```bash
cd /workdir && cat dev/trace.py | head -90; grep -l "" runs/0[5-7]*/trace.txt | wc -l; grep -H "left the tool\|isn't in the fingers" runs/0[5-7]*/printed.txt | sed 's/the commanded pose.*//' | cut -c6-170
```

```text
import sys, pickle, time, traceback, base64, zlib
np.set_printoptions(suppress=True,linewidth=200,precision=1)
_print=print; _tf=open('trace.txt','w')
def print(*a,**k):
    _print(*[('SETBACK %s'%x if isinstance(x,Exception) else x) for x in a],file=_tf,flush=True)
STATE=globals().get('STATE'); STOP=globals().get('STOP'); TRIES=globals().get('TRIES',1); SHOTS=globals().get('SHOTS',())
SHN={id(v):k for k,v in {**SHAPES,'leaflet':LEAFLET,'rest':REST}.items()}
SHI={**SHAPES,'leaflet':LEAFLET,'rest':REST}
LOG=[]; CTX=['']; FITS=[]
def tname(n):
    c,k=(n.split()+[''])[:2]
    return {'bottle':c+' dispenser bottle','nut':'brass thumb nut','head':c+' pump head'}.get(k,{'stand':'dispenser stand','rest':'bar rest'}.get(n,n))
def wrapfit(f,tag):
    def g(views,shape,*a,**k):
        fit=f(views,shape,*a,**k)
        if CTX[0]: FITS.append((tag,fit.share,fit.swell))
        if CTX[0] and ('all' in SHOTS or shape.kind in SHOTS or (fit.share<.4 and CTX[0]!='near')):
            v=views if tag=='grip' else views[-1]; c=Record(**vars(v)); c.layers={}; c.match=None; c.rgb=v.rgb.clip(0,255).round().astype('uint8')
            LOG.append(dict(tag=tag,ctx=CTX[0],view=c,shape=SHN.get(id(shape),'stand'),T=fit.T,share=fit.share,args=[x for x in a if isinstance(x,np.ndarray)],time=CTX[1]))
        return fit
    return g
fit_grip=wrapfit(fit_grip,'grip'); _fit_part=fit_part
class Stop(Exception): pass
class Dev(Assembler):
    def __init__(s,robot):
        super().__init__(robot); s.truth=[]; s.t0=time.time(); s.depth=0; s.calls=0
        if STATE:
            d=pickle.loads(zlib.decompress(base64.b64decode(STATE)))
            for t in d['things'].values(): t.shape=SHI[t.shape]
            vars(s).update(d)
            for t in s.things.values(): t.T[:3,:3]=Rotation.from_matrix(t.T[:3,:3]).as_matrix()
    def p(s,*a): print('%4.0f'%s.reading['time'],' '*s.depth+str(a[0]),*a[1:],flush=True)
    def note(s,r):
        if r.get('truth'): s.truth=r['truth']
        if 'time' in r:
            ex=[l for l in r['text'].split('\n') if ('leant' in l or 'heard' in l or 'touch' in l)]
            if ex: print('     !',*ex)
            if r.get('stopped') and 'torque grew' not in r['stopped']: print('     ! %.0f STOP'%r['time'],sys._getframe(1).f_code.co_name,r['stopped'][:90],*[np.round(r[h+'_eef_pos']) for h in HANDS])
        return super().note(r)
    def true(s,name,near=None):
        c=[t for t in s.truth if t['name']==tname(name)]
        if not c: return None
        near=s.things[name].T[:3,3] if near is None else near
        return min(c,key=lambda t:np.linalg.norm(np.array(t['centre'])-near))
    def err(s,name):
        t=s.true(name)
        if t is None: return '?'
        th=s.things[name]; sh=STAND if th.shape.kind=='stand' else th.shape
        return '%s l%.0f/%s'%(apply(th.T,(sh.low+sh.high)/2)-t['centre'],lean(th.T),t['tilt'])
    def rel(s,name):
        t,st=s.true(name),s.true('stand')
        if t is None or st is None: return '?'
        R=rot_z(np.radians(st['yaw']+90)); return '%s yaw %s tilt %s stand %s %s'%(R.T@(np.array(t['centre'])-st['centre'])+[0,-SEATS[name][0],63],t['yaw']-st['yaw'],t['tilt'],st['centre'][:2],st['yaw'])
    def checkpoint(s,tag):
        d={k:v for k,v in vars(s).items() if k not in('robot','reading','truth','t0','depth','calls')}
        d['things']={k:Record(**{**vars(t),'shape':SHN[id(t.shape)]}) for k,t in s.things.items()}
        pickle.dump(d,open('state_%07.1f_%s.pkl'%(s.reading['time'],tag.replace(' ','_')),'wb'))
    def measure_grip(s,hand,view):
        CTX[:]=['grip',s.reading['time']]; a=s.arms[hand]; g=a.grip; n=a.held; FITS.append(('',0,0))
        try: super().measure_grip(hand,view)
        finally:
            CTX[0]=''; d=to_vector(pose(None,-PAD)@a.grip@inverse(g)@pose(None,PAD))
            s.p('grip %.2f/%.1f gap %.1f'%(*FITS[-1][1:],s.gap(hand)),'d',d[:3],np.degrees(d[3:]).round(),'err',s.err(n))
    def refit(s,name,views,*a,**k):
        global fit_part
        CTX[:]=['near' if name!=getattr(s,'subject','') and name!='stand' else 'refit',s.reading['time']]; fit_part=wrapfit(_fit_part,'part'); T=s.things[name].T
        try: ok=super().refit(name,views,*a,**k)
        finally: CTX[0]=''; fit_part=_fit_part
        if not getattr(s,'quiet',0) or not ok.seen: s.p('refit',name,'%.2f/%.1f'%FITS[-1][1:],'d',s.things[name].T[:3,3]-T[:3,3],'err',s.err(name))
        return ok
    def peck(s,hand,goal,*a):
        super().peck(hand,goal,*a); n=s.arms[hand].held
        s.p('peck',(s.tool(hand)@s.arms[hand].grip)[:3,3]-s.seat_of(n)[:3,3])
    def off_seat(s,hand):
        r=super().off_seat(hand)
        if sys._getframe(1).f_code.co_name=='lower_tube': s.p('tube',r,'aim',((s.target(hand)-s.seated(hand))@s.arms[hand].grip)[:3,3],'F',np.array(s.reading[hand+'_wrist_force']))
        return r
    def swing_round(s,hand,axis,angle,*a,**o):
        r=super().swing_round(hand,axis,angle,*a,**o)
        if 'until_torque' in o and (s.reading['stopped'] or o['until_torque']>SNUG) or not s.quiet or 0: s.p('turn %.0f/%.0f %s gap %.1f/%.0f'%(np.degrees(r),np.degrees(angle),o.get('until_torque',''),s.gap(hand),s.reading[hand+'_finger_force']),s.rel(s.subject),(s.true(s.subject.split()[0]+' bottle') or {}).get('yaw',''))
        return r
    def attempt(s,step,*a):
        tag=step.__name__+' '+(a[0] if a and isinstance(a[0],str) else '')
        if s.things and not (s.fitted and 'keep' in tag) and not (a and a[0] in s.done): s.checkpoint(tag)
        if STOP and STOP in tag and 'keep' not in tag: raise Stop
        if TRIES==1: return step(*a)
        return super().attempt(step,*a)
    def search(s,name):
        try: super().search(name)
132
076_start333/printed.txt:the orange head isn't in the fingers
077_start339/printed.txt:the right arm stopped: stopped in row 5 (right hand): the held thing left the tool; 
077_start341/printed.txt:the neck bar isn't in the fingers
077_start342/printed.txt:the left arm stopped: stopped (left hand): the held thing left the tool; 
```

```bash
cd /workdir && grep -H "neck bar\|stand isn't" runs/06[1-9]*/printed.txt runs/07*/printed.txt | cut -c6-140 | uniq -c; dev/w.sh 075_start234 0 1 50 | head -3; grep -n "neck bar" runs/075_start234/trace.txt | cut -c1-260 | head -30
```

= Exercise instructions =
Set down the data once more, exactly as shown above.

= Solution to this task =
```bash
cd /workdir && cat dev/trace.py | head -90; grep -l "" runs/0[5-7]*/trace.txt | wc -l; grep -H "left the tool\|isn't in the fingers" runs/0[5-7]*/printed.txt | sed 's/the commanded pose.*//' | cut -c6-170
```

```text
import sys, pickle, time, traceback, base64, zlib
np.set_printoptions(suppress=True,linewidth=200,precision=1)
_print=print; _tf=open('trace.txt','w')
def print(*a,**k):
    _print(*[('SETBACK %s'%x if isinstance(x,Exception) else x) for x in a],file=_tf,flush=True)
STATE=globals().get('STATE'); STOP=globals().get('STOP'); TRIES=globals().get('TRIES',1); SHOTS=globals().get('SHOTS',())
SHN={id(v):k for k,v in {**SHAPES,'leaflet':LEAFLET,'rest':REST}.items()}
SHI={**SHAPES,'leaflet':LEAFLET,'rest':REST}
LOG=[]; CTX=['']; FITS=[]
def tname(n):
    c,k=(n.split()+[''])[:2]
    return {'bottle':c+' dispenser bottle','nut':'brass thumb nut','head':c+' pump head'}.get(k,{'stand':'dispenser stand','rest':'bar rest'}.get(n,n))
def wrapfit(f,tag):
    def g(views,shape,*a,**k):
        fit=f(views,shape,*a,**k)
        if CTX[0]: FITS.append((tag,fit.share,fit.swell))
        if CTX[0] and ('all' in SHOTS or shape.kind in SHOTS or (fit.share<.4 and CTX[0]!='near')):
            v=views if tag=='grip' else views[-1]; c=Record(**vars(v)); c.layers={}; c.match=None; c.rgb=v.rgb.clip(0,255).round().astype('uint8')
            LOG.append(dict(tag=tag,ctx=CTX[0],view=c,shape=SHN.get(id(shape),'stand'),T=fit.T,share=fit.share,args=[x for x in a if isinstance(x,np.ndarray)],time=CTX[1]))
        return fit
    return g
fit_grip=wrapfit(fit_grip,'grip'); _fit_part=fit_part
class Stop(Exception): pass
class Dev(Assembler):
    def __init__(s,robot):
        super().__init__(robot); s.truth=[]; s.t0=time.time(); s.depth=0; s.calls=0
        if STATE:
            d=pickle.loads(zlib.decompress(base64.b64decode(STATE)))
            for t in d['things'].values(): t.shape=SHI[t.shape]
            vars(s).update(d)
            for t in s.things.values(): t.T[:3,:3]=Rotation.from_matrix(t.T[:3,:3]).as_matrix()
    def p(s,*a): print('%4.0f'%s.reading['time'],' '*s.depth+str(a[0]),*a[1:],flush=True)
    def note(s,r):
        if r.get('truth'): s.truth=r['truth']
        if 'time' in r:
            ex=[l for l in r['text'].split('\n') if ('leant' in l or 'heard' in l or 'touch' in l)]
            if ex: print('     !',*ex)
            if r.get('stopped') and 'torque grew' not in r['stopped']: print('     ! %.0f STOP'%r['time'],sys._getframe(1).f_code.co_name,r['stopped'][:90],*[np.round(r[h+'_eef_pos']) for h in HANDS])
        return super().note(r)
    def true(s,name,near=None):
        c=[t for t in s.truth if t['name']==tname(name)]
        if not c: return None
        near=s.things[name].T[:3,3] if near is None else near
        return min(c,key=lambda t:np.linalg.norm(np.array(t['centre'])-near))
    def err(s,name):
        t=s.true(name)
        if t is None: return '?'
        th=s.things[name]; sh=STAND if th.shape.kind=='stand' else th.shape
        return '%s l%.0f/%s'%(apply(th.T,(sh.low+sh.high)/2)-t['centre'],lean(th.T),t['tilt'])
    def rel(s,name):
        t,st=s.true(name),s.true('stand')
        if t is None or st is None: return '?'
        R=rot_z(np.radians(st['yaw']+90)); return '%s yaw %s tilt %s stand %s %s'%(R.T@(np.array(t['centre'])-st['centre'])+[0,-SEATS[name][0],63],t['yaw']-st['yaw'],t['tilt'],st['centre'][:2],st['yaw'])
    def checkpoint(s,tag):
        d={k:v for k,v in vars(s).items() if k not in('robot','reading','truth','t0','depth','calls')}
        d['things']={k:Record(**{**vars(t),'shape':SHN[id(t.shape)]}) for k,t in s.things.items()}
        pickle.dump(d,open('state_%07.1f_%s.pkl'%(s.reading['time'],tag.replace(' ','_')),'wb'))
    def measure_grip(s,hand,view):
        CTX[:]=['grip',s.reading['time']]; a=s.arms[hand]; g=a.grip; n=a.held; FITS.append(('',0,0))
        try: super().measure_grip(hand,view)
        finally:
            CTX[0]=''; d=to_vector(pose(None,-PAD)@a.grip@inverse(g)@pose(None,PAD))
            s.p('grip %.2f/%.1f gap %.1f'%(*FITS[-1][1:],s.gap(hand)),'d',d[:3],np.degrees(d[3:]).round(),'err',s.err(n))
    def refit(s,name,views,*a,**k):
        global fit_part
        CTX[:]=['near' if name!=getattr(s,'subject','') and name!='stand' else 'refit',s.reading['time']]; fit_part=wrapfit(_fit_part,'part'); T=s.things[name].T
        try: ok=super().refit(name,views,*a,**k)
        finally: CTX[0]=''; fit_part=_fit_part
        if not getattr(s,'quiet',0) or not ok.seen: s.p('refit',name,'%.2f/%.1f'%FITS[-1][1:],'d',s.things[name].T[:3,3]-T[:3,3],'err',s.err(name))
        return ok
    def peck(s,hand,goal,*a):
        super().peck(hand,goal,*a); n=s.arms[hand].held
        s.p('peck',(s.tool(hand)@s.arms[hand].grip)[:3,3]-s.seat_of(n)[:3,3])
    def off_seat(s,hand):
        r=super().off_seat(hand)
        if sys._getframe(1).f_code.co_name=='lower_tube': s.p('tube',r,'aim',((s.target(hand)-s.seated(hand))@s.arms[hand].grip)[:3,3],'F',np.array(s.reading[hand+'_wrist_force']))
        return r
    def swing_round(s,hand,axis,angle,*a,**o):
        r=super().swing_round(hand,axis,angle,*a,**o)
        if 'until_torque' in o and (s.reading['stopped'] or o['until_torque']>SNUG) or not s.quiet or 0: s.p('turn %.0f/%.0f %s gap %.1f/%.0f'%(np.degrees(r),np.degrees(angle),o.get('until_torque',''),s.gap(hand),s.reading[hand+'_finger_force']),s.rel(s.subject),(s.true(s.subject.split()[0]+' bottle') or {}).get('yaw',''))
        return r
    def attempt(s,step,*a):
        tag=step.__name__+' '+(a[0] if a and isinstance(a[0],str) else '')
        if s.things and not (s.fitted and 'keep' in tag) and not (a and a[0] in s.done): s.checkpoint(tag)
        if STOP and STOP in tag and 'keep' not in tag: raise Stop
        if TRIES==1: return step(*a)
        return super().attempt(step,*a)
    def search(s,name):
        try: super().search(name)
132
076_start333/printed.txt:the orange head isn't in the fingers
077_start339/printed.txt:the right arm stopped: stopped in row 5 (right hand): the held thing left the tool; 
077_start341/printed.txt:the neck bar isn't in the fingers
077_start342/printed.txt:the left arm stopped: stopped (left hand): the held thing left the tool; 
```

```bash
cd /workdir && grep -H "neck bar\|stand isn't" runs/06[1-9]*/printed.txt runs/07*/printed.txt | cut -c6-140 | uniq -c; dev/w.sh 075_start234 0 1 50 | head -3; grep -n "neck bar" runs/075_start234/trace.txt | cut -c1-260 | head -30
```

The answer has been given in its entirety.